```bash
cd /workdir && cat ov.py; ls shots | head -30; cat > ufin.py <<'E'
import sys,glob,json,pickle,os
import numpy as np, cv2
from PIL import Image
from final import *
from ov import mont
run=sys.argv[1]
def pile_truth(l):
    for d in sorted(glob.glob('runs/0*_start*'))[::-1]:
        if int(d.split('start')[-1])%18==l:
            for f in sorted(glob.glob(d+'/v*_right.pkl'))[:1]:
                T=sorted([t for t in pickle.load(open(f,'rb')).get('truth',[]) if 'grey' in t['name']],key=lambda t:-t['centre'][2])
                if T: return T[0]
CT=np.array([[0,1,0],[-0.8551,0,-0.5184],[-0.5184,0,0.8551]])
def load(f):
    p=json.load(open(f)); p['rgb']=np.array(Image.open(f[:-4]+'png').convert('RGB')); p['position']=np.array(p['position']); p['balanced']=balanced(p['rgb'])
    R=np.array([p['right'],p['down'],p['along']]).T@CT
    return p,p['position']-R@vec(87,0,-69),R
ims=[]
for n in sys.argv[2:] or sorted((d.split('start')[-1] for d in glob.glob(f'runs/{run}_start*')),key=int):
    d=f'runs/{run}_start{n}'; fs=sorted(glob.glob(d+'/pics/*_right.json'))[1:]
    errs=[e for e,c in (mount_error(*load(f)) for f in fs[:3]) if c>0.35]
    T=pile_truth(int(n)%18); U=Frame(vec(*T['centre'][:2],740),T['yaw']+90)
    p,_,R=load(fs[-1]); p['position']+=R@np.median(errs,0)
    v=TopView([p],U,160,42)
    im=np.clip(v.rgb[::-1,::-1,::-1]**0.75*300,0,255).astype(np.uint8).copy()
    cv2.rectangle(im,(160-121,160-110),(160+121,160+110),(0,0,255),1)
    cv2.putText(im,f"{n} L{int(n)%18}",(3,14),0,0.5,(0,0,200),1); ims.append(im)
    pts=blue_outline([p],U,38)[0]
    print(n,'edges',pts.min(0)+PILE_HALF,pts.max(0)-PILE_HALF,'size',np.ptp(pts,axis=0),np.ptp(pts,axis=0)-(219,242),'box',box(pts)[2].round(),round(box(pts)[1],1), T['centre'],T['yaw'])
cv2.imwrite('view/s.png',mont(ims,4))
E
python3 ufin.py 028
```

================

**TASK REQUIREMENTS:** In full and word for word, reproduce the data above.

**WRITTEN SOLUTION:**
```bash
cd /workdir && cat ov.py; ls shots | head -30; cat > ufin.py <<'E'
import sys,glob,json,pickle,os
import numpy as np, cv2
from PIL import Image
from final import *
from ov import mont
run=sys.argv[1]
def pile_truth(l):
    for d in sorted(glob.glob('runs/0*_start*'))[::-1]:
        if int(d.split('start')[-1])%18==l:
            for f in sorted(glob.glob(d+'/v*_right.pkl'))[:1]:
                T=sorted([t for t in pickle.load(open(f,'rb')).get('truth',[]) if 'grey' in t['name']],key=lambda t:-t['centre'][2])
                if T: return T[0]
CT=np.array([[0,1,0],[-0.8551,0,-0.5184],[-0.5184,0,0.8551]])
def load(f):
    p=json.load(open(f)); p['rgb']=np.array(Image.open(f[:-4]+'png').convert('RGB')); p['position']=np.array(p['position']); p['balanced']=balanced(p['rgb'])
    R=np.array([p['right'],p['down'],p['along']]).T@CT
    return p,p['position']-R@vec(87,0,-69),R
ims=[]
for n in sys.argv[2:] or sorted((d.split('start')[-1] for d in glob.glob(f'runs/{run}_start*')),key=int):
    d=f'runs/{run}_start{n}'; fs=sorted(glob.glob(d+'/pics/*_right.json'))[1:]
    errs=[e for e,c in (mount_error(*load(f)) for f in fs[:3]) if c>0.35]
    T=pile_truth(int(n)%18); U=Frame(vec(*T['centre'][:2],740),T['yaw']+90)
    p,_,R=load(fs[-1]); p['position']+=R@np.median(errs,0)
    v=TopView([p],U,160,42)
    im=np.clip(v.rgb[::-1,::-1,::-1]**0.75*300,0,255).astype(np.uint8).copy()
    cv2.rectangle(im,(160-121,160-110),(160+121,160+110),(0,0,255),1)
    cv2.putText(im,f"{n} L{int(n)%18}",(3,14),0,0.5,(0,0,200),1); ims.append(im)
    pts=blue_outline([p],U,38)[0]
    print(n,'edges',pts.min(0)+PILE_HALF,pts.max(0)-PILE_HALF,'size',np.ptp(pts,axis=0),np.ptp(pts,axis=0)-(219,242),'box',box(pts)[2].round(),round(box(pts)[1],1), T['centre'],T['yaw'])
cv2.imwrite('view/s.png',mont(ims,4))
E
python3 ufin.py 028
```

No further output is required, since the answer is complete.